I guess that sounds more ominous than it really is, but that’s basically the main problem facing Harold Crick (Will Ferrell). I’m no fan of Ferrell’s, but he is actually likeable and bearable in this film. B
The film everyone has been waiting for lives up to the positive hype. Daniel Craig plays a young and cocky James Bond on his first major mission. Winning a game of high-stakes poker with someone else’s money may sound more like pleasure than business, but Bond is up against a banker for terrorists (Mads Mikkelsen) who he must bring back alive. At Bond’s side is treasury agent Vesper Lynd (played by the stunning Eva Green). She’s responsible for the money Bond is gambling with, but she may have an agenda of her own.
Like most Bond movies, the plot for Casino Royale is complicated, but unlike many Bond films, it is comprehensible, too. The franchise has clearly been reinvented with this film, Judi Dench as M being the only direct link to the last set of films. A leg-crossing torture scene is painful even when I knew it was coming. The film slows toward the end, and the opening credit segment is disappointing (where are the half-naked dancing girls?), but the film is overall a fantastic addition to the Bond franchise. A-.
Darren Aronofsky directed the biggest movie related practical joke pulled on me, Requiem For A Dream. A former co-worker of mine loaned me a copy of the DVD saying that there was a great sex scene with Jennifer Connelly in it. The liner-notes inside the DVD for Requiem featured a litany of high-praise from the head goof-ball over at Aint-it-Cool-News. After watching the DVD, I came to a quick conclusion that both of them were full of crap! Oh, yeah, it’s a rather amazing, maybe artistic piece of work, but I’m sure as hell ain’t going to see it again or recommend anyone else see it, either.
That being said, I went into The Fountain with some trepidation.
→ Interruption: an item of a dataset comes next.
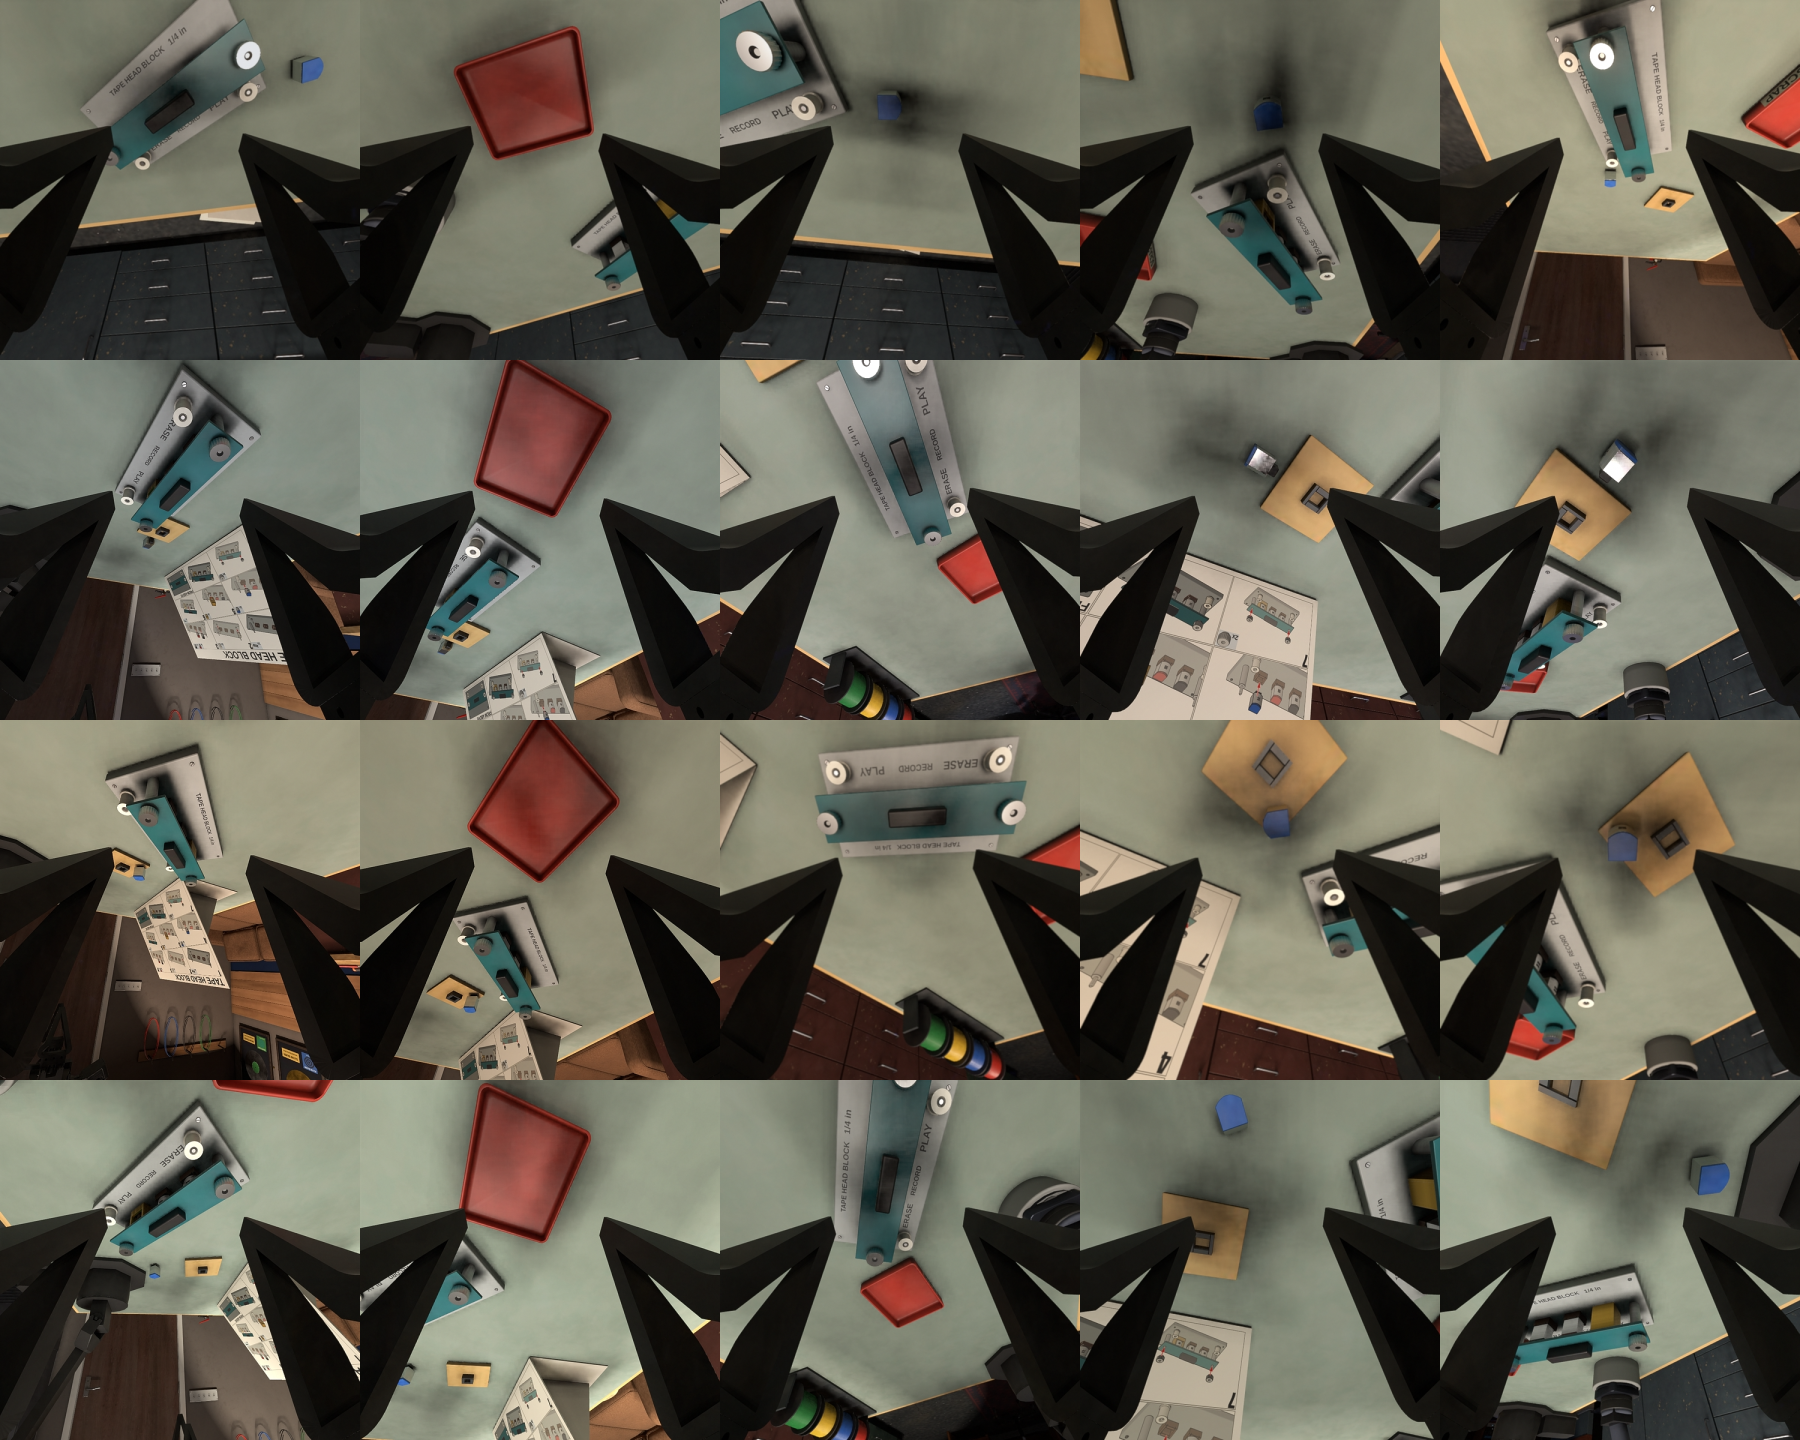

Oh, I had a better idea of what it was about than Aronofsky’s previous film, but there was still some wariness in the back of my head, which as it turned out, was only slightly justified.
Some may say this is a millennium long love story between Issy (Rachael Weisz) and Tom (Hugh Jackman), beginning as a conquistador in search of the Fountain of Youth for his beloved queen, moving to a modern day doctor frantically searching for the cure to his wife’s cancer, and ending with… well, I’m not exactly sure, but I’ve read the third portion involves an astronaut and his intergalactic trip to restore the dying tree of life. Jackman carries the film very well, intense and convincing as all three of the characters he plays, while Weisz perfomance is subtle and more supportive of Jackman's than anything else.
Is Aronofsky’s story an existential vision, a metaphysical marvel, pompous prattle? What is the fate of the ring and what does it symbolize?
The hell if I know.
You don’t have to think very hard to enjoy this movie. The doctor and his wife are, in my view, the main subject of this story, and the conquistador and the astronaut are only parts of the story the wife has been writing in her final days called “The Fountain.” It helps in making the story easier to understand, although there are still a few questions that just can’t be answered by that train of thought as the film takes a turn in a weird direction reminiscent of Stanley Kubrick’s 2001.
All in all I recommend The Fountain and give it a grade of B.
EDIT: It's Hugh Jackman not Jackson! I'm an idiot and I know it.